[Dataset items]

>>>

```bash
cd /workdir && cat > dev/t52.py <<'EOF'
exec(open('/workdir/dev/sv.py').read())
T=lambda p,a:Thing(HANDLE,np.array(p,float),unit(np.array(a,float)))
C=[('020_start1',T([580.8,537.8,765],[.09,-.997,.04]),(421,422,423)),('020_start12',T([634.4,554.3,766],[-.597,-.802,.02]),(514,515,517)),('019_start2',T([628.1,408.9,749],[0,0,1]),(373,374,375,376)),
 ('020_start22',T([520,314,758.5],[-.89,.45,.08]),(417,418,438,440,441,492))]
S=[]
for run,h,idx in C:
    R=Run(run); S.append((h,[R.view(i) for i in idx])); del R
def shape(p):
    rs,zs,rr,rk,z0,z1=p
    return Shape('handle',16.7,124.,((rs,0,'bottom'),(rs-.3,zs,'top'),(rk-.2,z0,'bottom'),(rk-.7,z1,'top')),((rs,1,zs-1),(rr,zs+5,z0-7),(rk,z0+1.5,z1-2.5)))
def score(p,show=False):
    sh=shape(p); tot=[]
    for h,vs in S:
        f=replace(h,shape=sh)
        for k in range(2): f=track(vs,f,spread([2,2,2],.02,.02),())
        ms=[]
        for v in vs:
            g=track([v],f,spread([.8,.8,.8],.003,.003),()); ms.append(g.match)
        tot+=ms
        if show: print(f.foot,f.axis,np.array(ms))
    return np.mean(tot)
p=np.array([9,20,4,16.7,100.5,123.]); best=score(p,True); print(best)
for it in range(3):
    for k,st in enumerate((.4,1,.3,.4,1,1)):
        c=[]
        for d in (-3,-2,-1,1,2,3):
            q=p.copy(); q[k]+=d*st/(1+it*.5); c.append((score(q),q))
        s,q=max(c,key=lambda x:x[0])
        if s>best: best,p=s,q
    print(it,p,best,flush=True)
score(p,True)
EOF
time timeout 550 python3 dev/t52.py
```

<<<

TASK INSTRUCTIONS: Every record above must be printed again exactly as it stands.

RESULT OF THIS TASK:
```bash
cd /workdir && cat > dev/t52.py <<'EOF'
exec(open('/workdir/dev/sv.py').read())
T=lambda p,a:Thing(HANDLE,np.array(p,float),unit(np.array(a,float)))
C=[('020_start1',T([580.8,537.8,765],[.09,-.997,.04]),(421,422,423)),('020_start12',T([634.4,554.3,766],[-.597,-.802,.02]),(514,515,517)),('019_start2',T([628.1,408.9,749],[0,0,1]),(373,374,375,376)),
 ('020_start22',T([520,314,758.5],[-.89,.45,.08]),(417,418,438,440,441,492))]
S=[]
for run,h,idx in C:
    R=Run(run); S.append((h,[R.view(i) for i in idx])); del R
def shape(p):
    rs,zs,rr,rk,z0,z1=p
    return Shape('handle',16.7,124.,((rs,0,'bottom'),(rs-.3,zs,'top'),(rk-.2,z0,'bottom'),(rk-.7,z1,'top')),((rs,1,zs-1),(rr,zs+5,z0-7),(rk,z0+1.5,z1-2.5)))
def score(p,show=False):
    sh=shape(p); tot=[]
    for h,vs in S:
        f=replace(h,shape=sh)
        for k in range(2): f=track(vs,f,spread([2,2,2],.02,.02),())
        ms=[]
        for v in vs:
            g=track([v],f,spread([.8,.8,.8],.003,.003),()); ms.append(g.match)
        tot+=ms
        if show: print(f.foot,f.axis,np.array(ms))
    return np.mean(tot)
p=np.array([9,20,4,16.7,100.5,123.]); best=score(p,True); print(best)
for it in range(3):
    for k,st in enumerate((.4,1,.3,.4,1,1)):
        c=[]
        for d in (-3,-2,-1,1,2,3):
            q=p.copy(); q[k]+=d*st/(1+it*.5); c.append((score(q),q))
        s,q=max(c,key=lambda x:x[0])
        if s>best: best,p=s,q
    print(it,p,best,flush=True)
score(p,True)
EOF
time timeout 550 python3 dev/t52.py
```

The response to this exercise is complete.